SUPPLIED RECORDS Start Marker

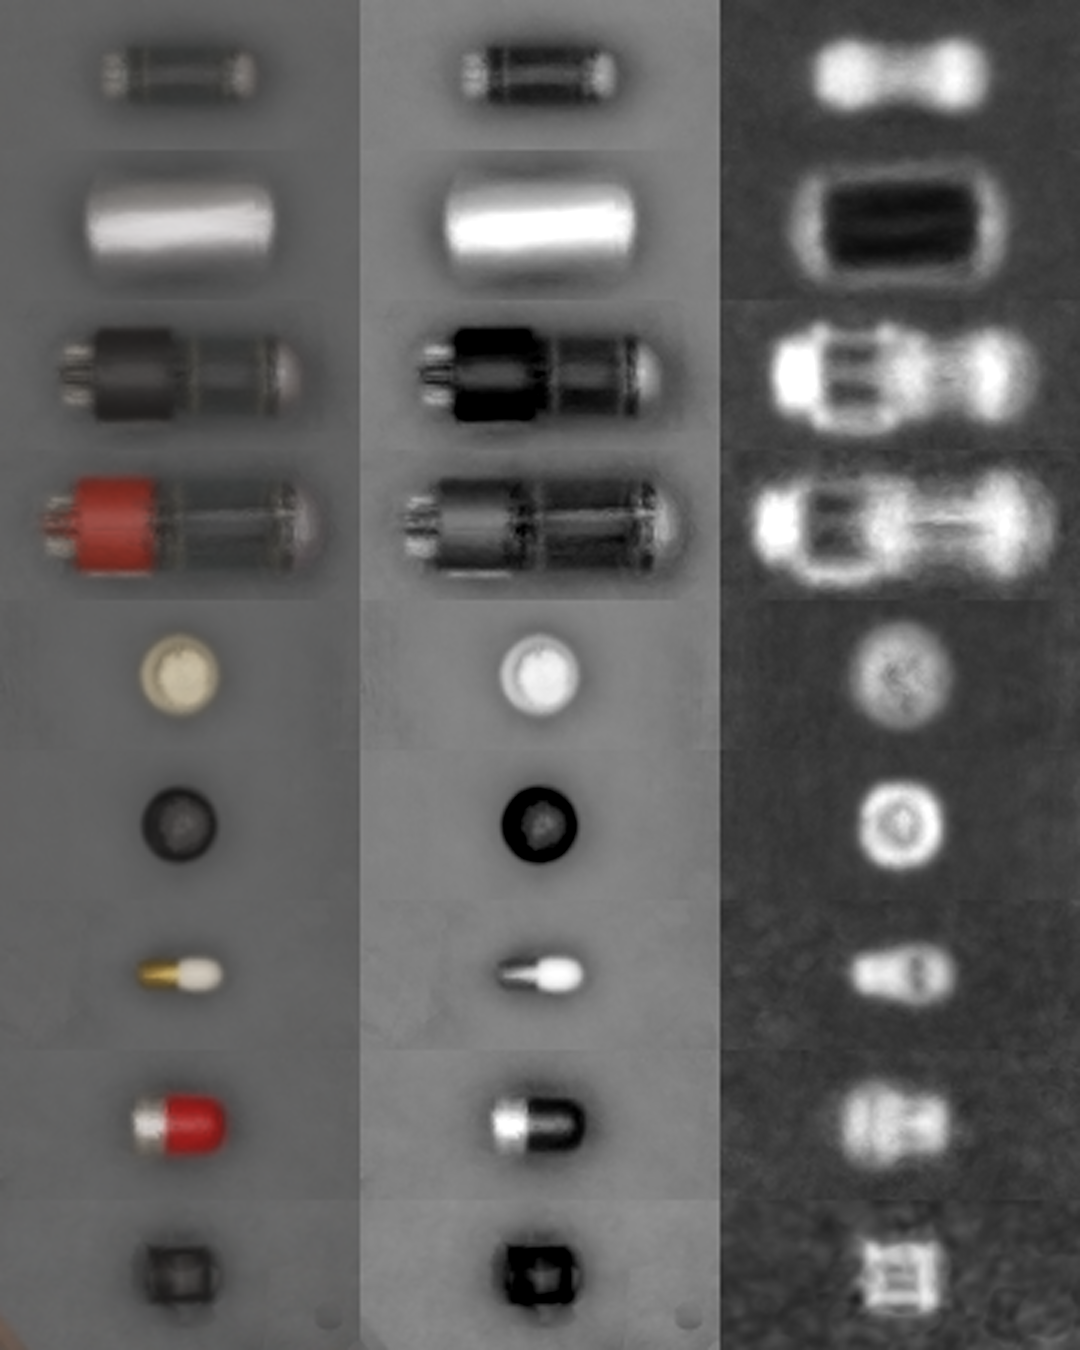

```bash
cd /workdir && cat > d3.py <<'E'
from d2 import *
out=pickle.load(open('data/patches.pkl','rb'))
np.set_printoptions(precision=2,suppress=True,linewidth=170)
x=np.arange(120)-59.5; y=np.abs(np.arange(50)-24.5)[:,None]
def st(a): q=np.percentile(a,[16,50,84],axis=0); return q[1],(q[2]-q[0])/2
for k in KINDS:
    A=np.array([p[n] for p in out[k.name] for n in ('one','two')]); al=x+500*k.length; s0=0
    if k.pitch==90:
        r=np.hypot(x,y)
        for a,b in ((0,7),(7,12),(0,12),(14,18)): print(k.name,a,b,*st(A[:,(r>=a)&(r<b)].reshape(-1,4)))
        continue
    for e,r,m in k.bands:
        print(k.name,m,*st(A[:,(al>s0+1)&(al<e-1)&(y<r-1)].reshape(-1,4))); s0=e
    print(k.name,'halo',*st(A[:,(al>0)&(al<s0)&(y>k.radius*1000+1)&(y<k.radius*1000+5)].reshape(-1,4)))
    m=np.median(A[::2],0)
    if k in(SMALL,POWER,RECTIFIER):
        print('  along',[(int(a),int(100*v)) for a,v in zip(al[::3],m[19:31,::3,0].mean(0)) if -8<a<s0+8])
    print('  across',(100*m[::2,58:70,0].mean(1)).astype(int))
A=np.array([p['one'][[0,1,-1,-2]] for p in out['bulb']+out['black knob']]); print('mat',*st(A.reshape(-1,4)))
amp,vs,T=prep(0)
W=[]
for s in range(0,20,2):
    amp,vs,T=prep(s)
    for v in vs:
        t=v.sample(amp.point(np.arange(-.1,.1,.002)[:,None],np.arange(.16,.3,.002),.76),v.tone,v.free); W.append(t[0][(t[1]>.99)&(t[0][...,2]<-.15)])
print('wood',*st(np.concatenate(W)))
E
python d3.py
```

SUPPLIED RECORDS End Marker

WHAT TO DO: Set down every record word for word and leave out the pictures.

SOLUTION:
```bash
cd /workdir && cat > d3.py <<'E'
from d2 import *
out=pickle.load(open('data/patches.pkl','rb'))
np.set_printoptions(precision=2,suppress=True,linewidth=170)
x=np.arange(120)-59.5; y=np.abs(np.arange(50)-24.5)[:,None]
def st(a): q=np.percentile(a,[16,50,84],axis=0); return q[1],(q[2]-q[0])/2
for k in KINDS:
    A=np.array([p[n] for p in out[k.name] for n in ('one','two')]); al=x+500*k.length; s0=0
    if k.pitch==90:
        r=np.hypot(x,y)
        for a,b in ((0,7),(7,12),(0,12),(14,18)): print(k.name,a,b,*st(A[:,(r>=a)&(r<b)].reshape(-1,4)))
        continue
    for e,r,m in k.bands:
        print(k.name,m,*st(A[:,(al>s0+1)&(al<e-1)&(y<r-1)].reshape(-1,4))); s0=e
    print(k.name,'halo',*st(A[:,(al>0)&(al<s0)&(y>k.radius*1000+1)&(y<k.radius*1000+5)].reshape(-1,4)))
    m=np.median(A[::2],0)
    if k in(SMALL,POWER,RECTIFIER):
        print('  along',[(int(a),int(100*v)) for a,v in zip(al[::3],m[19:31,::3,0].mean(0)) if -8<a<s0+8])
    print('  across',(100*m[::2,58:70,0].mean(1)).astype(int))
A=np.array([p['one'][[0,1,-1,-2]] for p in out['bulb']+out['black knob']]); print('mat',*st(A.reshape(-1,4)))
amp,vs,T=prep(0)
W=[]
for s in range(0,20,2):
    amp,vs,T=prep(s)
    for v in vs:
        t=v.sample(amp.point(np.arange(-.1,.1,.002)[:,None],np.arange(.16,.3,.002),.76),v.tone,v.free); W.append(t[0][(t[1]>.99)&(t[0][...,2]<-.15)])
print('wood',*st(np.concatenate(W)))
E
python d3.py
```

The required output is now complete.